Aretaon is a genus of stick insects native to Borneo and the Philippine island Palawan.

== Characteristics ==
The species of the genus Aretaon correspond in the habitus typical representatives of the Obrimini and are very similar in appearance to those of the genera Trachyaretaon and Sungaya. Like these, they are wingless in either sex. With a length of approx. 4.7 to 5.4 cm, the males remain smaller than the females which reach length from 7.2 to 8.8 cm.

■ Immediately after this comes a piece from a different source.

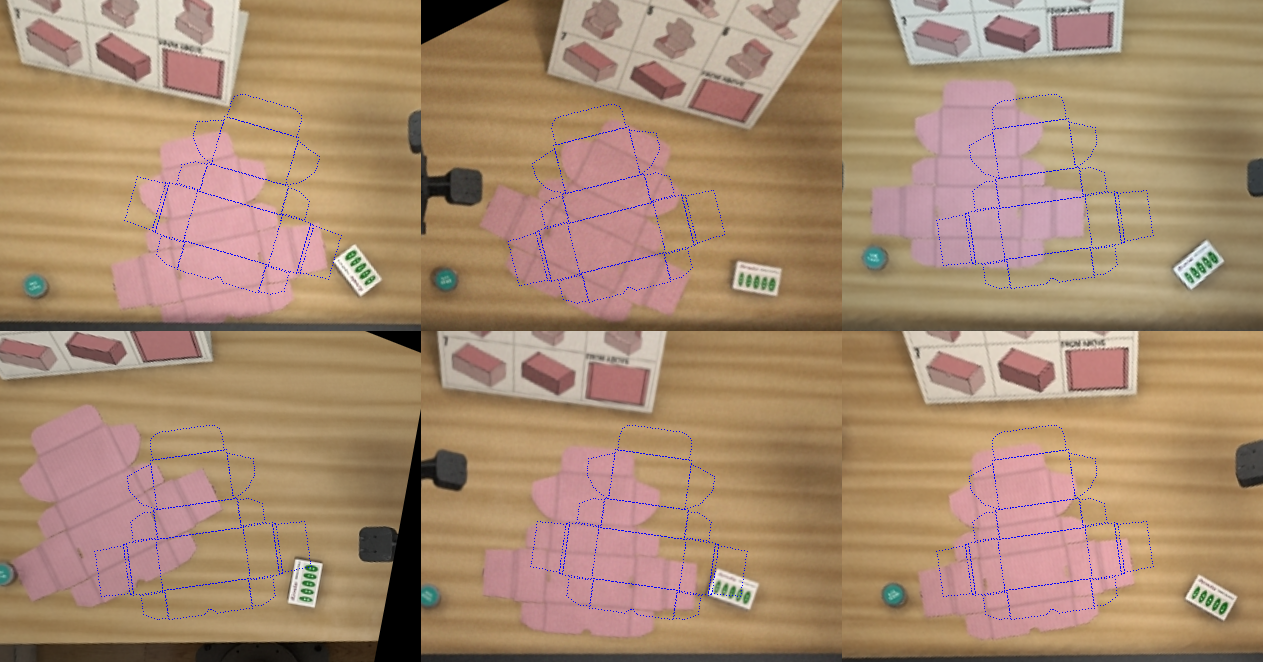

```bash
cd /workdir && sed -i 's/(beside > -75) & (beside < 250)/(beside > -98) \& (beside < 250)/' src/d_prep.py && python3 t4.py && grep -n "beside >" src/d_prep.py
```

In egg-laying adult females, the abdomen in the middle is clearly thickened in height and width and thus almost circular in cross-section. As with the other genera of the Obriminae, an ovipositor at the end of the abdomen surrounds the actual ovipositor. It is ventral formed from the eighth sternite, which is called the subgenital plate or operculum and dorsally from the eleventh tergum, which here is called the supraanal plate or epiproct. Unlike Trachyaretaon species, they have a pair of distinct spines in the front area of the mesonotum. In the metasternum there are no holes or pits or noticeable slits, which are common for representatives of the genera Brasidas, Euobrimus and Obrimus are typical.

== Distribution ==
The representatives of the genus described so far are native to the Malay part of Borneo. Aretaon asperrimus can be found in the north of the island, in the state of Sabah. In addition, this species is said to be found also on Labuan and on the Philippine island Luzon, more precisely in Benguet. Aretaon muscosus is in the further northwest located state Sarawak, more precisely in the Gunung Mulu National Park, but is also said to occur in Sabah. On the Philippine island Palawan there are further specimens of Aretaon asperrimus, which differ in color from those native to Borneo. Her status was not initially clarified. Their affiliation to Aretaon asperrimus could be proven by genetic analysis published in 2021.

== Taxonomy ==
James Abram Garfield Rehn and his son John William Holman Rehn established the genus Aretaon in 1939 for two by Josef Redtenbacher as Obrimus asperrimus and Obrimus muscosus described species. Type species of the genus is Aretaon asperrimus. The name "Aretaon" is derived from Greek mythology borrowed and denotes, among other things, a defender Troy. Since the description of Aretaon muscosus was only based on a few very spine and very rich in lobes, 4.7 to 6.4 cm long nymphs, their species status was long controversial. As early as 1935 Klaus Günther considered that these animals could be nymphs of Aretaon asperrimus. However, because of the pronounced spines and lobes of the smaller specimens, he considered this to be unlikely. Also Philip Edward Bragg, who had already made the experience that the spines and lobes adult of the Aretaon asperrimus is significantly reduced, mentioned this possibility in 2001, holding a synonymization but for too hasty. In 2004 Oliver Zompro also mentioned that Aretaeon muscosus is very likely a synonym for Aretaon asperrimus. Daniel Otte and Paul D. Brock finally used Aretaeon muscosus as a synonym in 2005. As a result Aretaon became a monotypic genus. Francis Seow-Choen revalidated the species in 2016 because its types match perfectly with the specimens he found from the Gunung Mulu National Park.

== Terraristic ==
As early as 1992 and 1996, Aretaon asperrimus was introduced for terraristics. Both stocks were collected at Kinabalu. The Phasmid Study Group gave this the PSG number 118. Another, color-distinguishable, sexual strain goes into fertilized female, which Joachim Bresseel collected in 2010 on Mount Gantung on Palawan. It was initially called Aretaon sp. 'Palawan' and received the PSG number 329. Since its identification in 2021 it has been referred to as Aretaon asperrimus 'Palawan'.

In July 2014 Albert Kang collected another species in the Gunung Mulu National Park, which Thierry Heitzmann was able to breed successfully in 2015. The resulting stock is parthenogenetic and is called Aretaon sp. 'Mulu'. The species corresponds both in its appearance and in its locality to the specimens identified by Francis Seow-Choen as Aretaeon muscosus.